The deal remains subject to regulatory approval.
"We have been working with Airtel for many years. And we are very pleased to have signed our first Buy and Lease Back transaction with Airtel. The opportunity to expand our East African business bringing IHS’ market leading energy and infrastructure management practices to a wider market is an excellent opportunity. We are very excited that following this deal more mobile phone users will benefit from the efficiencies and increased network uptimes that will result"
- Issam Darwish, Executive Vice Chairman and Group CEO, IHS
Airtel had already announced the sale of 11,400 African towers, divided as follows:
3,100 towers to Helios Towers Africa, believed to be in Tanzania, DRC, Congo B and Chad at an acquisition cost of US$400-500mn
3,500 towers to Eaton Towers, believed to be in Ghana, Niger, Burkina Faso, Kenya, Uganda and Malawi at an acquisition cost of US$525-700mn
4,800 towers to American Tower in Nigeria for a confirmed acquisition cost of US$1,050mn
Airtel’s counterparty for the sale of towers in Gabon and Madagascar has yet to be announced, but TowerXchange believe that Helios Towers Africa and Eaton Towers respectively are the most likely acquirers of those assets. We understand Airtel will retain their towers in Sierra Leone.
How TowerXchange forecast the Airtel towers will be divided among Africa’s towercos
Implications for Rwanda and Zambia
IHS previously acquired 1,269 towers in Rwanda and Zambia from MTN in May 2014. When closed, IHS’s acquisition from Airtel will bring the total number of towers acquired by IHS to 734 in Rwanda and to 1,648 in Zambia, plus such towers as have been built in H2 2014 under build-to-suit programmes. IHS now owns significantly more than 50% of the towers in each country.

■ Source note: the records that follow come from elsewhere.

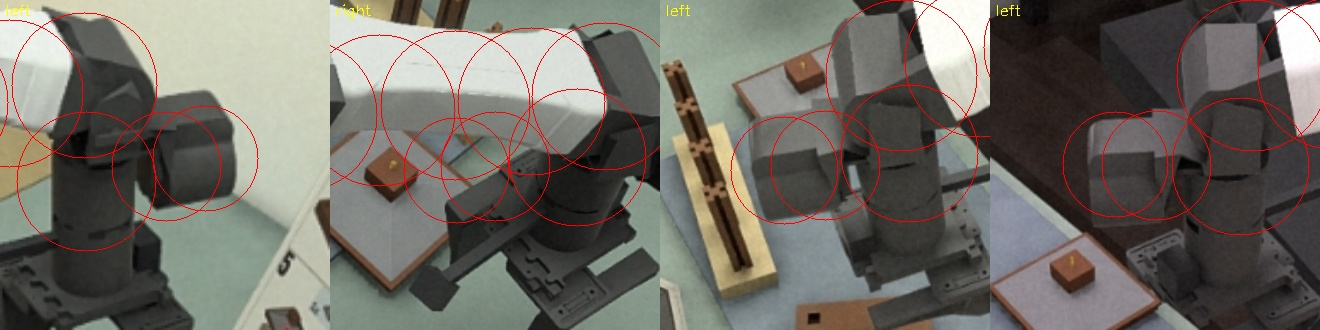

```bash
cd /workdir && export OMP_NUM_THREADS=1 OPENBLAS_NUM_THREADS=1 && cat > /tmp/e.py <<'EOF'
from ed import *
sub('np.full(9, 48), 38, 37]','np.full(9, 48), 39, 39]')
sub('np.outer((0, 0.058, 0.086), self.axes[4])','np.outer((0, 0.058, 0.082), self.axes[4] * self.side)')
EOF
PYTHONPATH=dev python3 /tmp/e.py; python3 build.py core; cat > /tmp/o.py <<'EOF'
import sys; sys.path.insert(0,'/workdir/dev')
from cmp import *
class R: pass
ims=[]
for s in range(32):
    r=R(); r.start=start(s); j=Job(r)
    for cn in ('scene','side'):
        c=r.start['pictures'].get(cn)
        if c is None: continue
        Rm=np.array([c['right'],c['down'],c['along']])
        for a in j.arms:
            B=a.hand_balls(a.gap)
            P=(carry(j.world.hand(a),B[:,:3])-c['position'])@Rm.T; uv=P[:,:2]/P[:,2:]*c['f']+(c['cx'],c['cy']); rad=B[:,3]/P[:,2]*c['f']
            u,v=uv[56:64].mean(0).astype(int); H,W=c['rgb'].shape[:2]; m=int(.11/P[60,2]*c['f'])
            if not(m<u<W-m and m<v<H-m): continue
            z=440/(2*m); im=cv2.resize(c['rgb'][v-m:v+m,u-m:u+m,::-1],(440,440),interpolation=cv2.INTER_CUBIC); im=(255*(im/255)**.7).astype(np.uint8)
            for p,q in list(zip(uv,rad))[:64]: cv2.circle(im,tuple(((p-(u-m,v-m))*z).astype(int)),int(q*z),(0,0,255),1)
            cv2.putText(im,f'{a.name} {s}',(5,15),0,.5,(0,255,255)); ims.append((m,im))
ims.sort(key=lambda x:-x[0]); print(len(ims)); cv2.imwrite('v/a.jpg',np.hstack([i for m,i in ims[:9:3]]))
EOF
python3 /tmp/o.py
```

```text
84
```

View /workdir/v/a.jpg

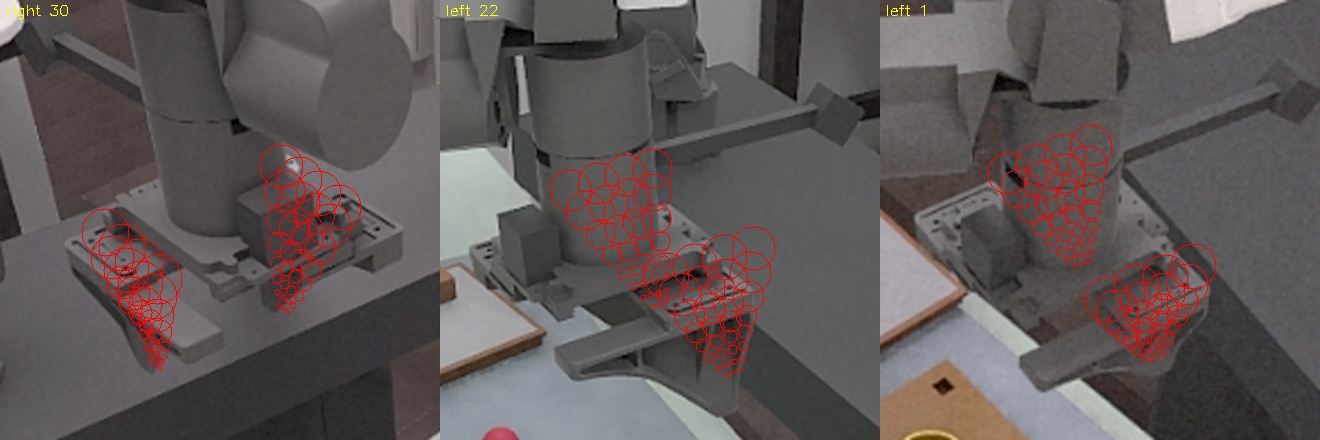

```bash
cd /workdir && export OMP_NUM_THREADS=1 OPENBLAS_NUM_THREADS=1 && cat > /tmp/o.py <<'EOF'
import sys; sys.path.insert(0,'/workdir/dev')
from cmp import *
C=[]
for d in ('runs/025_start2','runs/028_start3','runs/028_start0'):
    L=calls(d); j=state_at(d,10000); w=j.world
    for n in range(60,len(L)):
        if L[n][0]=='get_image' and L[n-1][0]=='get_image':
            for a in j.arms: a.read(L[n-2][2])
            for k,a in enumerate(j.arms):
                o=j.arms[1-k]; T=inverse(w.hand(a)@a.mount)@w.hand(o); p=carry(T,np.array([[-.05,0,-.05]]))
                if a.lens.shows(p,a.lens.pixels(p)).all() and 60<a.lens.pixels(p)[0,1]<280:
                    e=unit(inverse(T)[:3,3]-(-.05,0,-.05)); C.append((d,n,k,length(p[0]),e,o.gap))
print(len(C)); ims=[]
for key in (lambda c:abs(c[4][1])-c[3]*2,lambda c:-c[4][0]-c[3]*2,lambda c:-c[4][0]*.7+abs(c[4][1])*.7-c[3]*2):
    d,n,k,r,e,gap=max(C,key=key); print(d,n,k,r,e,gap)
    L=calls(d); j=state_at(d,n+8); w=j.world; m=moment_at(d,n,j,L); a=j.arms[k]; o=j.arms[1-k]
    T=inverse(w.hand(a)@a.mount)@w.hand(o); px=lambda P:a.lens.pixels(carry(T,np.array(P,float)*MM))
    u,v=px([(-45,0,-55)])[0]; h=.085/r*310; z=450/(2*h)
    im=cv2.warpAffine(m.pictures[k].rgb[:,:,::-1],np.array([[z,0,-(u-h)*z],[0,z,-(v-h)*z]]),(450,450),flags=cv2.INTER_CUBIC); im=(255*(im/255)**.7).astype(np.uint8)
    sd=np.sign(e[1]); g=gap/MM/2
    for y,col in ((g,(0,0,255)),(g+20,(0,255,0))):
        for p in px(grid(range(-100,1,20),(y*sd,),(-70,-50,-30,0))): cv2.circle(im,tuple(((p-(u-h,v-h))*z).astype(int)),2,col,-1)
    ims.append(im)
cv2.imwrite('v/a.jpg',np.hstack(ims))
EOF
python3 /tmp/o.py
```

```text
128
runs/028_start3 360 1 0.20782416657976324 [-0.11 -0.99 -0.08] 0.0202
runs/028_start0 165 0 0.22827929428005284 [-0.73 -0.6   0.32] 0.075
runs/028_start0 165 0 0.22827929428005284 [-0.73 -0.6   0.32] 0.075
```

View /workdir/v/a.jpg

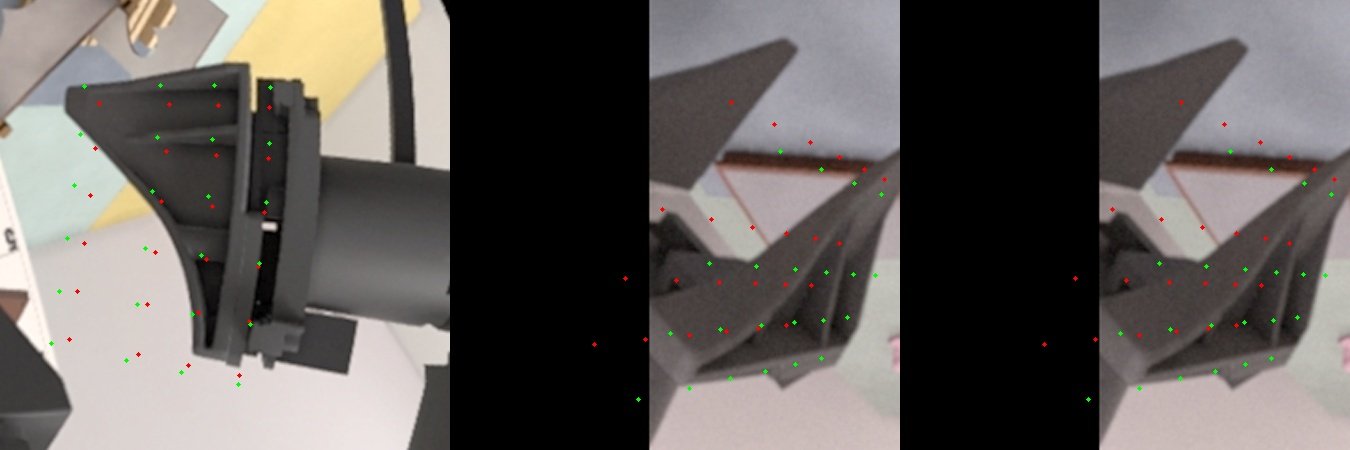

As the newest market entrant with the least mature network, Airtel has the most to gain from infrastructure sharing among the three international operators in Rwanda.
Licensed in September 2011, Airtel had accelerated their launch into Rwanda with the acquisition of liquidated Rwandatel’s towers for US$15.5mn back in 2012, a network they have since supplemented before selling to IHS. MTN had a monopoly on the mobile market in Rwanda until 2006, and thus had the country’s largest network until the sale of all 550 of its towers to IHS in May 2014. Millicom-Tigo is the #2 operator in Rwanda. LTE has been launched in Rwanda thanks to ORN, an open-access LTE infrastructure joint venture between the Rwandan government and KT Corp, launched in November 2014. Mobile penetration is around 65% in Rwanda.
Mobile penetration in Zambia was reported by ZICTA as 63.8% in Q3 2014, with 23% mobile Internet penetration. As Airtel and MTN vie for market leadership, thus IHS has acquired Zambia’s two largest networks from the country’s most credit worthy anchor tenants. Third ranked operator Zamtel was seized by the Zambian government from LAP GreenN in 2012 and remains embroiled in legal dispute.
By November of 2014, Huawei had built 147 of 500 rural towers on behalf of the Zambian Information and Communication Technology Authority (ZICTA) – a project to be completed by 2016, with the towers to be shared among Airtel, MTN and Zamtel.